Q4) whether any member state has requested from you audits about your operations in North Korea, Uzbekistan, Myanmar, Zimbabwe, Iran, Turkmenistan or Sudan and, separately, whether you have provided copies of such audits;

A: UNICEF has not received any formal requests for audits from member states.  The US delegation, however, has raised the general issue of internal audits at the last UNICEF Executive Board.

Q5) please provide your policy on disclosing "internal" audits, to member states and, separately, to the press and public.

A: UNICEF's internal audits are used as a management tool to evaluate trends in program performance. They are shared with our external auditors and are not otherwise made available.  The external audits of UNICEF are public and are presented to the General Assembly. 

Q6)  We would appreciate descriptions of UNICEF's programs in North Korea and, on a less tight deadline, the other above-named countries, including who benefits or is protected, how funds are raised and from which member states or other donors, and any comment UNICEF has on the need for its services in countries like North Korea, the issues that arise and UNICEF's thinking on how to evaluation and address these issues.

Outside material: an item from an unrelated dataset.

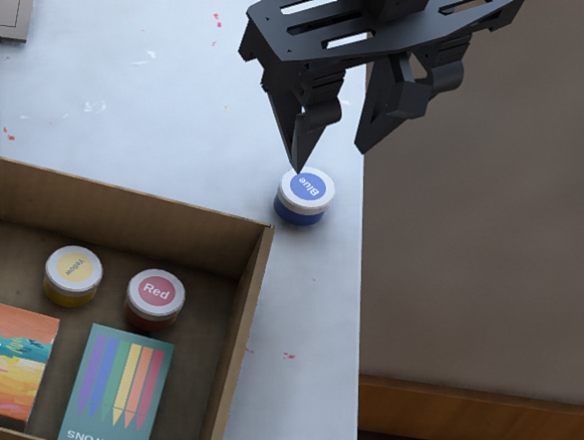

DPRK -- UNICEF's programs in DPRK focus on health and nutrition and water and sanitation, as well as education for children.  In 2006, UNICEF received $5.2 million in funds toward these humanitarian programs, or 54 percent of its appeal for $11.2 million (as of Dec. 7, 2006 and from donor update at www.unicef.org). These contributions came from the governments of Australia, Ireland, New Zealand, Norway, the Republic of Korea and Sweden; the French and German national committees; and the non-governmental organization CARITAS Hong Kong.

Because few international organizations operate within DPRK, UNICEF is one of the few outside agencies working on the ground and advocating on behalf of children.  DPRK has been hit by famine and floods in recent years. Children are the most vulnerable because they and their mothers are most susceptible to malnutrition.

UNICEF programs are making a difference, and we can see the results in the lives of children. Women are receiving essential vitamins before and during pregnancy. Children receive de-worming tablets and vitamin-A supplementation. UNICEF has provided supplies to support the immunization of children in 4,300 villages. Midwifery and emergency obstetric care kits have been distributed in rural clinics and hospitals, respectively.

Acute malnutrition among children fell from 16 per cent in 1998 to 7 per cent in 2004, with chronic malnutrition dropping from 62 to 37 per cent and the percentage of underweight children from 60 to 23 per cent for the same period. This upturn followed an increase in infant mortality (from 14 to 23 deaths per 1,000 live births) and under-five mortality (from 27 to 55 deaths per 1,000 live births) from 1993-1998.
 Information on other countries will be sent shortly.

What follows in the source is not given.